Лорд действительно очень устал. Леди Бакстед, которая никогда не сдавалась сразу, явилась в Алверсток-хауз, болтая без умолку, в сопровождении своей старшей дочери, которая, не сумев смягчить сердце дядюшки с помощью лести, разразилась слезами. Но так как она не принадлежала к тем немногочисленным женщинам, которые не делаются уродливыми от слез, он остался глух к ее рыданиям, как и к жалобам своей сестрицы на стесненные обстоятельства, в которых она оказалась. Только бедность, заявила леди Бакстед, заставила ее обратиться к брату за помощью в таком важнейшем деле, как вывод в свет ее дорогой бедняжки Джейн. Но ее братец с самой дружелюбной улыбкой заметил, что правильнее сказать скупость, а не бедность. Это окончательно вывело ее светлость из себя, и она произнесла такое выражение, которое, как сообщил Джеймс, лакей, ожидавший в холле, редко услышишь от базарной торговки.
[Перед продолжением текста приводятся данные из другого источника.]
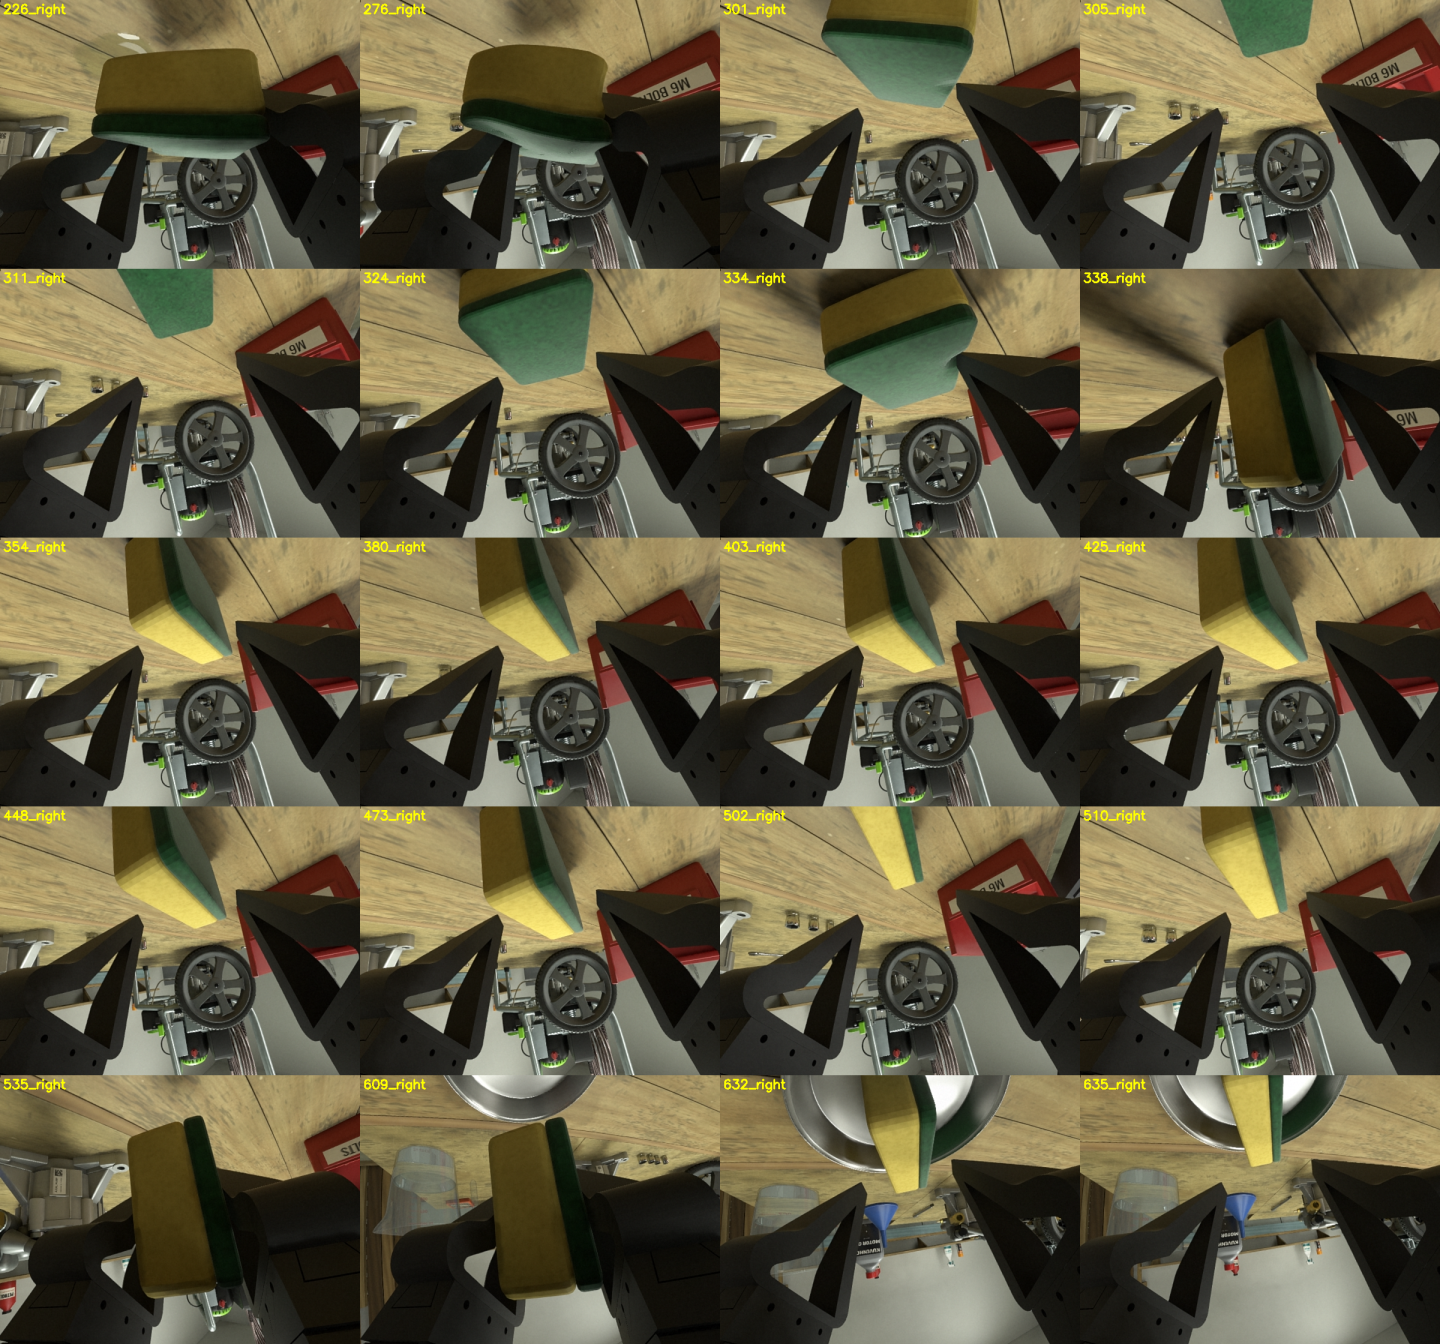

Миссис Даунтри была следующей гостьей его светлости. Как и леди Бакстед, она была вдова. Она разделяла мнение своей кузины, что забота о ее отпрысках — долг Алверстока, но на этом сходство между ними кончалось. Леди Бакстед считалась несколько вульгарной, чего никак нельзя было сказать о миссис Даунтри, которая производила впечатление женщины крайне хрупкой, но стойко переносившей все невзгоды. В юности она была признанной красавицей, но частые жалобы на подверженность инфекциям укрепили ее во мнении о своей болезненности, и, выйдя замуж, она стала усиленно (как выражались леди Бакстед и леди Джевингтон) пичкать себя лекарствами. Безвременная кончина мужа также наложила отпечаток на ее слабое здоровье: у нее были бесконечные нервные расстройства, она пробовала различные диеты и курсы лечения, что в конце концов довело ее фигуру до призрачных пропорций. К сорока годам она так увлеклась ролью умирающей, что в перерывах между развлечениями большую часть времени проводила, изящно расположившись на диване, почти никого не принимая, рядом со столиком, уставленным пузырьками и склянками с коричной водой, валерьянкой, лавандовыми и камфорными нюхательными солями и другими болеутоляющими или общеукрепляющими средствами, которые ей советовали ее знакомые или которые рекламировались аптекарями. В отличие от леди Бакстед она не была ни раздражительна, ни скупа. У нее был тихий, жалобный голосок, который, когда ей перечили, становился еще слабее и жалобнее; и она готова была спустить все состояние на детей, как и на саму себя. К сожалению, ее состояние было недостаточным, чтобы обеспечить ей жизнь, к которой, по ее словам, она привыкла, не заботясь об экономии; а, поскольку она была слишком слаба здоровьем, чтобы овладеть искусством управления имуществом, то жила не по средствам. Миссис Даунтри была пенсионеркой Алверстока в течение ряда лет, и хотя небо знает, как страстно она желала быть независимой от его щедрости, она была, хотя и нетвердо, уверена в том, что, раз ее красавец сын является его наследником, то прямой долг маркиза — обеспечить также и ее дочерей.